Guna mengantisipasi hal-hal diatas, sudah saatnya bagian Industrial Relation mengantisipasi hal ini dengan membuatkan pengaturan yang lebih jelas, lebih tegas, dan antisipatif.

Karena sebagaimana pisau, kekuatan pemakaian jejaring sosial Facebook bisa sangat produktif, tapi sekaligus juga bisa merusak bila tidak diarahkan dan diatur keberadaanya untuk kepentingan bersama.

Ini Orang Dapat Dipercaya atau Tidak?

Selasa, Februari 16th, 2010

Bagaimana cara kita mengenal seorang itu dapat dipercaya atau tidak? Banyak cara.

Namun cara ini bisa dicoba. Pertama, lihat track-nya, lihat pengalamannya, alias lihat reputasi dan kredibilitasnya, good atau not good.

Kedua, gunakan logika kita. Apakah kompetensinya memadai dan terus terasah atau tidak. Dengan kata lain, ini orang terus menerus meningkatkan keprofesionalannya atau tidak.
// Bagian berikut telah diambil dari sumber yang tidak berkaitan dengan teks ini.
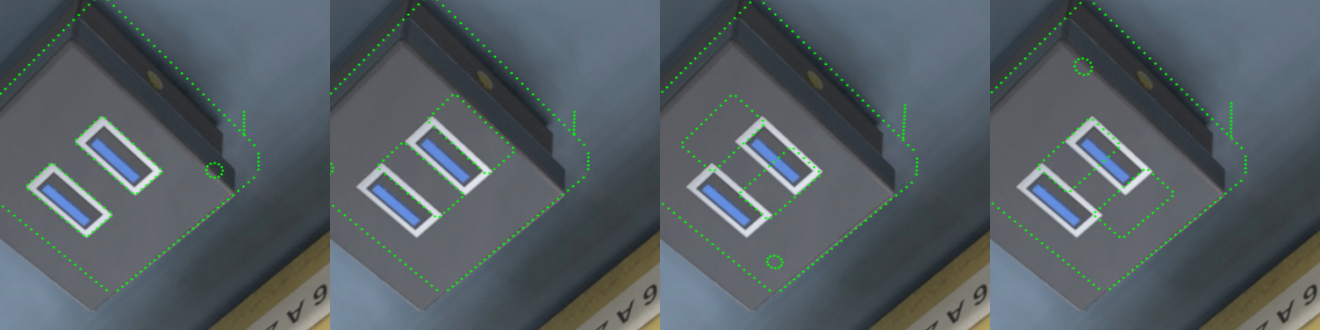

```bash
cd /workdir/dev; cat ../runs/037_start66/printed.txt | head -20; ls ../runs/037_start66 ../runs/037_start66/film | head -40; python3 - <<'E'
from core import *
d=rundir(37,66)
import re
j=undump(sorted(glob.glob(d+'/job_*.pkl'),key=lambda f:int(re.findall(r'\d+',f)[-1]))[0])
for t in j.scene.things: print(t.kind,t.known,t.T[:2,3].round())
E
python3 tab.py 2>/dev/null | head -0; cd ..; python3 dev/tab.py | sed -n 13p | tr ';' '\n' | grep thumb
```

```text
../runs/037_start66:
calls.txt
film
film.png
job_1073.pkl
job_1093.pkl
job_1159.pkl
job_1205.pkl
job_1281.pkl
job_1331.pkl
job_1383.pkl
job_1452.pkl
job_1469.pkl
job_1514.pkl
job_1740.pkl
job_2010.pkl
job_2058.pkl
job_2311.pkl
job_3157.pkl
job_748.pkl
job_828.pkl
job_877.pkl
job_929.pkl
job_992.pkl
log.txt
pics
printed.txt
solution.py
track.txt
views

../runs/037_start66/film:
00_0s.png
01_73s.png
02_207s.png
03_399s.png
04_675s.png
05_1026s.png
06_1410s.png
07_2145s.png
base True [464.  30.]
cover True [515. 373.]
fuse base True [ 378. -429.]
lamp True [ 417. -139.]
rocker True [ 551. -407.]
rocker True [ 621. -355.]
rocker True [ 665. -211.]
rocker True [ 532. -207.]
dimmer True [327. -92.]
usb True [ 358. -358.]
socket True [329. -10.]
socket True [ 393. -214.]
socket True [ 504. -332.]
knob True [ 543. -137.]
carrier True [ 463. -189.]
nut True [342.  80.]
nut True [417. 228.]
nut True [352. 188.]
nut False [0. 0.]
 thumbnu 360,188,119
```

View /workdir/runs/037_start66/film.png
Ketiga, gunakan imajinasi kita. Bila kita akan menyampaikan sesuatu kepadanya, kira-kira bagaimana responya. Bila kita mau kerjasama atau memberikan otoritas tambahan, apakah dia amanah atau tidak. Bila kita memberikan pekerjaan tambahan, apakah dia akan mampu atau tidak. Bila kita akan meminta bantuan padanya, orang ini akan membantu dengan tulus atau tidak?
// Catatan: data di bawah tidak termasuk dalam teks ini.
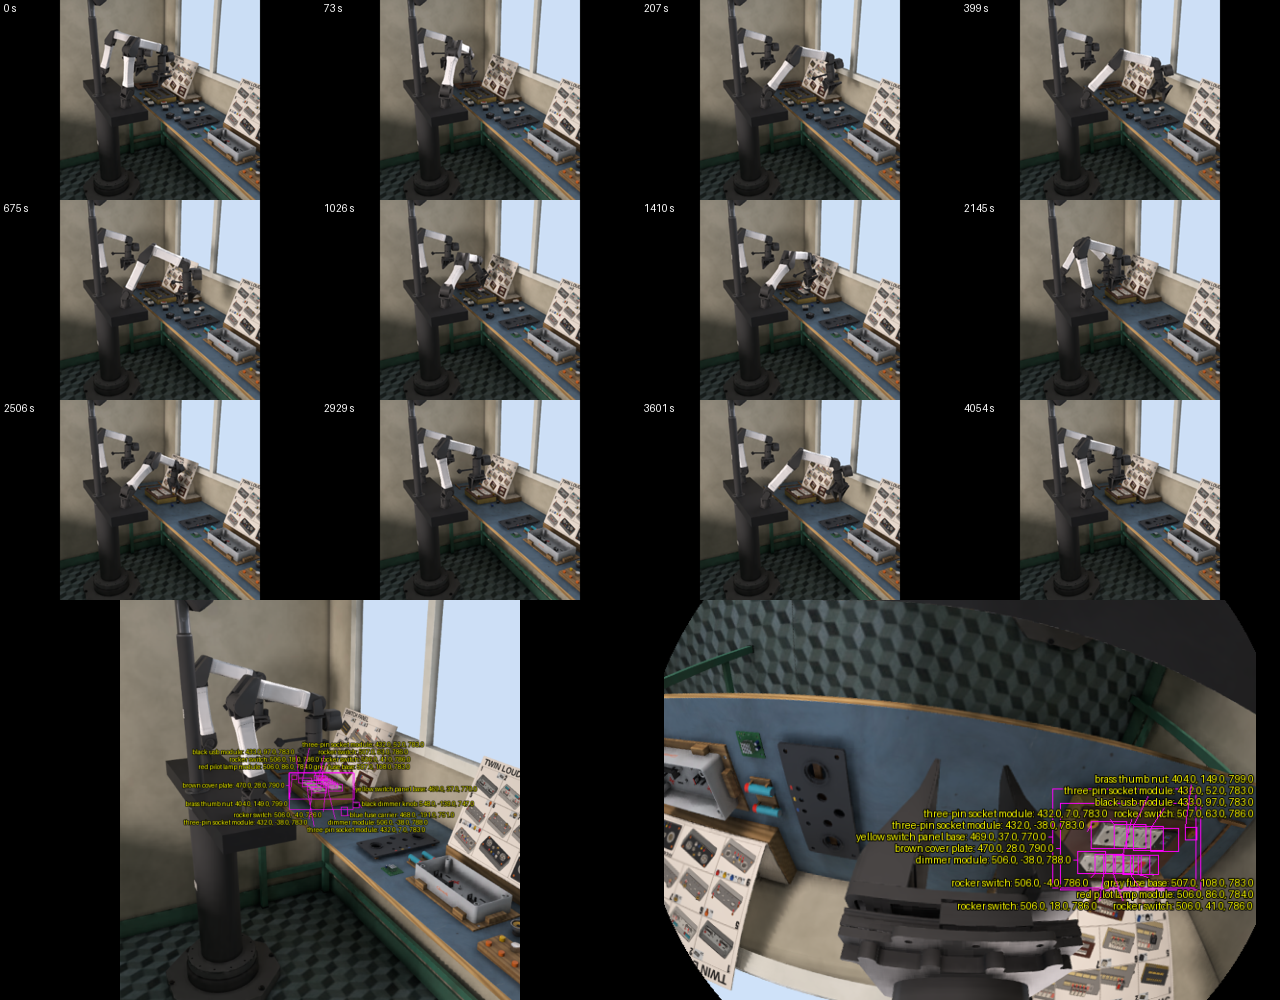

Keempat, gunakan hati kecil kita. Gunakan “indera ke-6″ kita. Biasanya, kita bisa percaya 100% dengan latar belakang seseorang yang mungkin sangat dipercaya oleh lingkar satu petinggi kita, namun kita kurang sreg saat atau selama berkomunikasi dengannya.

Seseorang bisa saja punya jabatan yang tinggi, pengalaman bisa seabreg, otaknya mungkin cerdas, pergaulannya luas, koleganya orang-orang penting, namun untuk percaya lebih lanjut, bisa jadi hati kita kurang sreg dengannya. Kimia hati ini dengan perasaan seperti itu, sama lain mungkin akan berbeda. Namun, orang tua kita selalu bilang : IKUTI iKATA HATIMU. Dengan kata lain, ikuti hati kecilmu, ikuti nuranimu.

Dan yang terakhir, yang kelima, ambil tindakan segera. Seberapa besar saya bisa memberikan kepercayaan kepada seseorang, dan sampai batas mana kepercayaan itu diberikan.

Pemberian kepercayaan adalah sebuah seni. Seni untuk menggabungkan antara kesadaran diri atas pengalaman masa lalu, imajinasi, pengetahuan dan logika kita, hati kecil, dan tindakan dan sikap apa yang harus kita lakukan sekarang. Itu saja. Dan sesederhana itu.

Namun ada juga cara tercepat untuk mengenal orang dapat dipercaya atau tidak, lihat saja karakternya atau akhlaknya. Bukan sikapnya, bukan ucapannya, bukan pula janji-janjinya.